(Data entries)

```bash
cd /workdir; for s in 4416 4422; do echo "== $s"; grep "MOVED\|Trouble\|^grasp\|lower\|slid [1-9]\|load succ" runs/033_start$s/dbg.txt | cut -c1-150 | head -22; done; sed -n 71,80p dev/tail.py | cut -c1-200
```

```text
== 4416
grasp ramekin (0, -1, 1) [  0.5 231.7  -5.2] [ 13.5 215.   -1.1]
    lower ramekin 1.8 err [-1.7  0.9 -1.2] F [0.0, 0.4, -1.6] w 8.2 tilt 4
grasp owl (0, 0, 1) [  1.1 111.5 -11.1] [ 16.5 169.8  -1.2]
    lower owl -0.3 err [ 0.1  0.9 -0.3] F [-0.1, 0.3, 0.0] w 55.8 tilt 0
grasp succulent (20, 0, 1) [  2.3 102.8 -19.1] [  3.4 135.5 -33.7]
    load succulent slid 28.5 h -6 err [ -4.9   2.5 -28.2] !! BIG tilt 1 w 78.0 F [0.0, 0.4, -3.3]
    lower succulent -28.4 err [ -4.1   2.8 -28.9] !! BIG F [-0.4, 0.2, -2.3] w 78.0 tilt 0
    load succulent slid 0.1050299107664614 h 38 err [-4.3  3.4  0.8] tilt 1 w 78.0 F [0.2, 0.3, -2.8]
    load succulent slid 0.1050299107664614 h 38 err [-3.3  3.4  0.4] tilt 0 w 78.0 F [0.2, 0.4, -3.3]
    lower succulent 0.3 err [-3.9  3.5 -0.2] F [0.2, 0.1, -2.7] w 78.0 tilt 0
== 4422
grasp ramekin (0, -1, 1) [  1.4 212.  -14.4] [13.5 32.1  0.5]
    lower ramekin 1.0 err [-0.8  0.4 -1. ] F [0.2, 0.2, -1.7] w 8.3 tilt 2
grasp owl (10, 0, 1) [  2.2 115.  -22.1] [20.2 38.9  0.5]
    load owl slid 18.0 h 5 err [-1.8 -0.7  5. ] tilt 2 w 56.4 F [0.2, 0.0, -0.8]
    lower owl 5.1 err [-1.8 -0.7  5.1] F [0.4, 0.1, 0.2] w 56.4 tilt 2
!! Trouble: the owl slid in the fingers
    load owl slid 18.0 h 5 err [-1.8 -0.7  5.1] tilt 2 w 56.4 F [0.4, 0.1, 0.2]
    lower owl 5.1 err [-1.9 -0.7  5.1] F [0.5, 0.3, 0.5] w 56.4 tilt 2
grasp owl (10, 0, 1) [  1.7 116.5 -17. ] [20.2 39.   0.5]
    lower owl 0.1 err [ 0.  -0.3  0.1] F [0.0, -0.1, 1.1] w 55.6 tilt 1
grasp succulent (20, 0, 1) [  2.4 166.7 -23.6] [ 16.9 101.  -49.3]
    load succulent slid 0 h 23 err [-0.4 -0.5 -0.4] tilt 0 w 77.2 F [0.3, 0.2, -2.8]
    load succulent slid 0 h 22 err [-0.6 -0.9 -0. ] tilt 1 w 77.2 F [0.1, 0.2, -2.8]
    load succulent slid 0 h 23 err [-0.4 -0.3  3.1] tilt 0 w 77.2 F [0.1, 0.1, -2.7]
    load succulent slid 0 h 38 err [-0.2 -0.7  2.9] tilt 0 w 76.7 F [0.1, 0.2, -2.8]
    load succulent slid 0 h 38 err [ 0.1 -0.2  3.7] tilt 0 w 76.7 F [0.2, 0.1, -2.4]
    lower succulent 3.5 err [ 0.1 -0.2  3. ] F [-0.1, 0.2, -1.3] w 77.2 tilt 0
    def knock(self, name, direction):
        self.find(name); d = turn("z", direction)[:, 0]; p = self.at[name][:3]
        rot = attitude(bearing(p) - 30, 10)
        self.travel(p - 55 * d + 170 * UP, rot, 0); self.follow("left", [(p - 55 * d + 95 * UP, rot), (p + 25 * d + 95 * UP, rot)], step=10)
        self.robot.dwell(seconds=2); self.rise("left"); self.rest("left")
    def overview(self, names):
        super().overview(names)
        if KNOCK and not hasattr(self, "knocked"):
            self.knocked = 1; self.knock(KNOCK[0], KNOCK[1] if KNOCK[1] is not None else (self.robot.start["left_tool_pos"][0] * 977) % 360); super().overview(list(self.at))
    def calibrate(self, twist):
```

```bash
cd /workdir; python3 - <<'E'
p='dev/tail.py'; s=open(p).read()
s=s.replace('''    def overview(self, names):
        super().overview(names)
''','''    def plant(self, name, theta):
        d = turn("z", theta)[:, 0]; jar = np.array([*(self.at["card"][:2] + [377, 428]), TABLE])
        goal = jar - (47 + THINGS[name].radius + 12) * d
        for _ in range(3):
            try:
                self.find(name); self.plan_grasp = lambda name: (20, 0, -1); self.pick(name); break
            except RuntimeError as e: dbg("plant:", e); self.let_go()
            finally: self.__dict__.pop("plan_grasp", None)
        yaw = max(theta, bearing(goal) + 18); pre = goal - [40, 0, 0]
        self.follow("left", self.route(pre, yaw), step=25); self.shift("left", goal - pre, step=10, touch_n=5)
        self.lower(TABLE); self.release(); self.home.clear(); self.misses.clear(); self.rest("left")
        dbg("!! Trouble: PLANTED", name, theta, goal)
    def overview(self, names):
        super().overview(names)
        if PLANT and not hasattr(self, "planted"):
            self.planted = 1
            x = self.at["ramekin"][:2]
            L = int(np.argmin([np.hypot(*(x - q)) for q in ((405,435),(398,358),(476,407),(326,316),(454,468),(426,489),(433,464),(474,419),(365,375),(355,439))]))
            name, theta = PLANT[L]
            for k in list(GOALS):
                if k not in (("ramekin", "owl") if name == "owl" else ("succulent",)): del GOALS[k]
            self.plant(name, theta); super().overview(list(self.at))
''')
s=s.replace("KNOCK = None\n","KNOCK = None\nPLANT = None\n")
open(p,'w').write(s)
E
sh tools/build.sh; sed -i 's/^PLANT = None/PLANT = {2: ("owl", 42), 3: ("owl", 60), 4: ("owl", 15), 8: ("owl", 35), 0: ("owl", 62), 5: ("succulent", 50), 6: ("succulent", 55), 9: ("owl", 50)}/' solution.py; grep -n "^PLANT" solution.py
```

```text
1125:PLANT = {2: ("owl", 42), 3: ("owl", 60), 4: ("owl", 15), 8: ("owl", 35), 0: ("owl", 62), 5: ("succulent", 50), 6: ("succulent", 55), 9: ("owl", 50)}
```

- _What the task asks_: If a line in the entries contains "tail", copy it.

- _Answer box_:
cd /workdir; for s in 4416 4422; do echo "== $s"; grep "MOVED\|Trouble\|^grasp\|lower\|slid [1-9]\|load succ" runs/033_start$s/dbg.txt | cut -c1-150 | head -22; done; sed -n 71,80p dev/tail.py | cut -c1-200
p='dev/tail.py'; s=open(p).read()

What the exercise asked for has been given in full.